A. The client is the person whom the court has determined to be in need of protection.
B. The client system may include but is not limited to:
- Judge and/or Court Representative,
- Guardians or Conservators,
- Attorneys and/or guardians ad litem,
- Family or informal support system,
- Healthcare Providers,
- Adult Protective Services
C. The CMC should strive to understand and articulate their roles and responsibilities and clarify expectations within the context of the legal and client systems while continuing to follow the NACCM’s Standards of Practice and Code of Ethics.
D. The CMC should communicate frequently and clearly with the legal decision maker(s) and strive to advocate for the vulnerable person
E. The CMC should collaborate with the legal decision maker(s) to identify and address potential challenges to service. In consultation with the legal decision maker(s), the CMC should reach out to client system if/when appropriate.
F. If the situation becomes untenable the CMC should notify the legal decision maker of intent to terminate.
The CMC should participate in continuing education programs for professional growth and continued certification.
Participation in relevant continuing education programs is required for a CMC to remain current in best practices and to maintain a base of professional knowledge and skills in order to practice in a proficient and ethical manner. Recertification requires continuing education throughout the certification period.
A. Continuing education requires a CMC to assume responsibility for their own professional development.

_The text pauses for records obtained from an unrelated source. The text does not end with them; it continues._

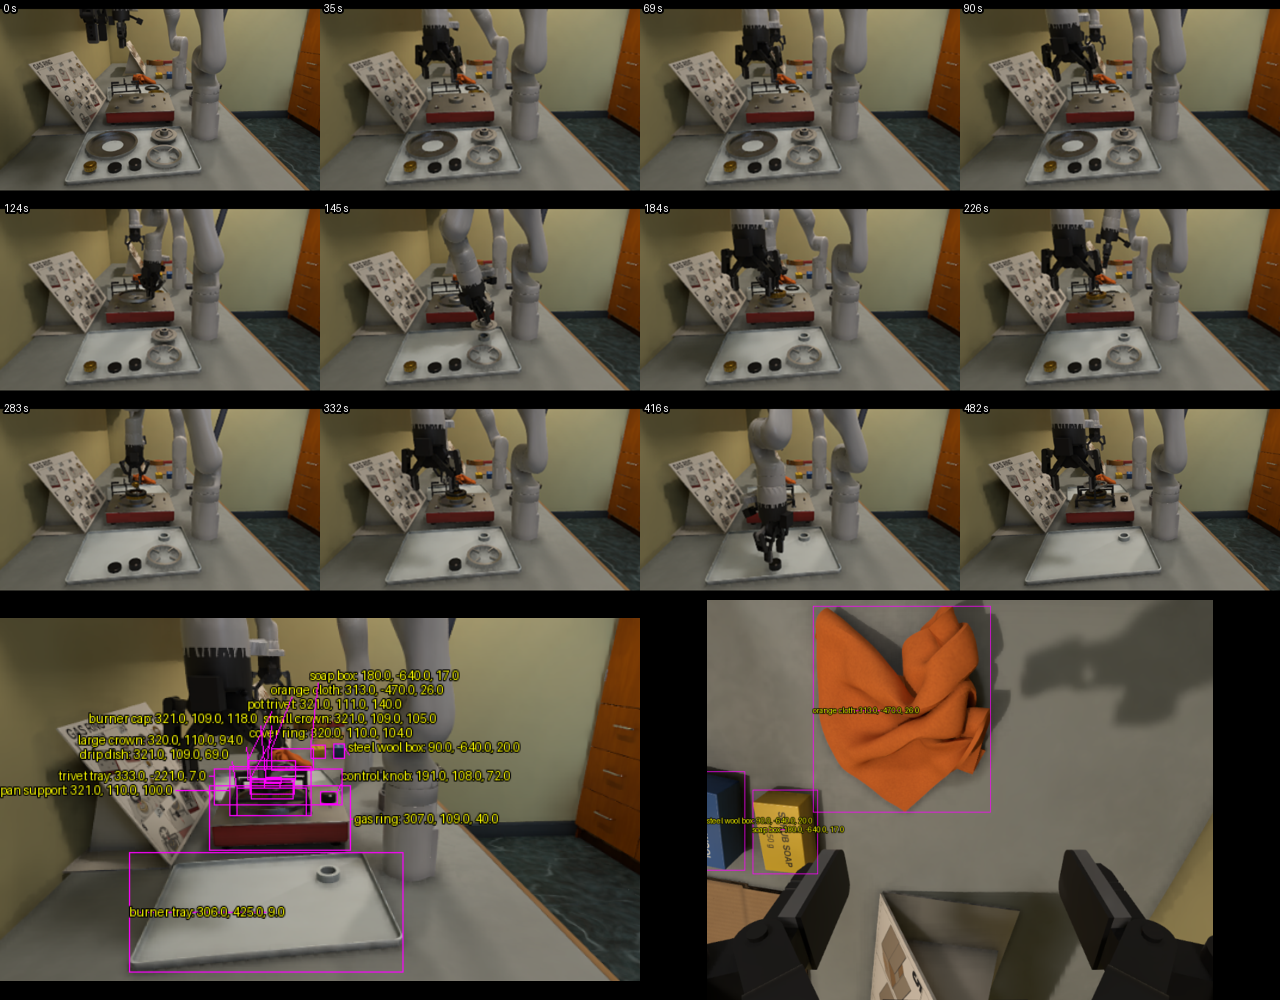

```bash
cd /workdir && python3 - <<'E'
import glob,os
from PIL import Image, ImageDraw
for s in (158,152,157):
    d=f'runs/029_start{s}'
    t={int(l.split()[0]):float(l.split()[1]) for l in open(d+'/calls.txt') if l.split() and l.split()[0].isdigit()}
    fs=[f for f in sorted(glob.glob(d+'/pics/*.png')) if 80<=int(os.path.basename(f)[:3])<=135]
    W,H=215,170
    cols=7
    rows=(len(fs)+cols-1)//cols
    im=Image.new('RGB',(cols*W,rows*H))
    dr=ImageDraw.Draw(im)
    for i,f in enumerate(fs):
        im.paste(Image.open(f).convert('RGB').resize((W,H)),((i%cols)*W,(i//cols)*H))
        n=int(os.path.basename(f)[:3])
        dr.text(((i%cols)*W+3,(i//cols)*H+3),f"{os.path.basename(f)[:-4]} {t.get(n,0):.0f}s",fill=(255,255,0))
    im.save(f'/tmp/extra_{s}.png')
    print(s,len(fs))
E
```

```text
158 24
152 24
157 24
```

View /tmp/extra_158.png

B. Continuing education hours can be obtained either as a participant or a presenter of a program meeting NACCM criteria.
The CMC should utilize supervision / consultation on an ongoing basis.
Supervision /consultation enhance professional practice. NACCM views supervision as an ongoing process of consultation for the purpose of maintaining and improving one’s care management skills.
A. Professional supervision / consultation may be conducted by professional peers, mentors, or supervisors in formal and/or informal arrangements.
B. Supervision / consultation benefit the CMC by providing guidance and support in dealing with challenges such as:
- Care Plan development
- Developing Clinical Skills
- working with complex situations.
- managing client/client system crises.
- identifying and resolving ethical dilemmas.
- developing cultural responsiveness and humility.
The CMC should provide clarity and accuracy in all communications, including advertising and financial disclosures.
The CMC clarifies expectations, establishes integrity, and avoids the possibility of a conflict of interest through clear communication about their expertise and scope of practice, billing practices, and financial relationships.
A. When services are billed on a fee-for-service basis, the CMC should clearly explain, verbally and in writing, the terms and conditions of services to the responsible party. This should include fee structures, billing practices, and payment terms.
B. Information about the CMC’s agency’s funding sources, contractual relationships, and other business associations should be made available.
C. The CMC should act with transparency and maintain a position of objectivity when making recommendations for services, disclosing any relationships with recommended entities and providing alternatives as appropriate, to avoid the possibility of a conflict of interest.
D. Statements in advertising and marketing materials regarding the CMC’s qualifications, credentials, expertise, or agency business practices should be current, accurate, and not misleading.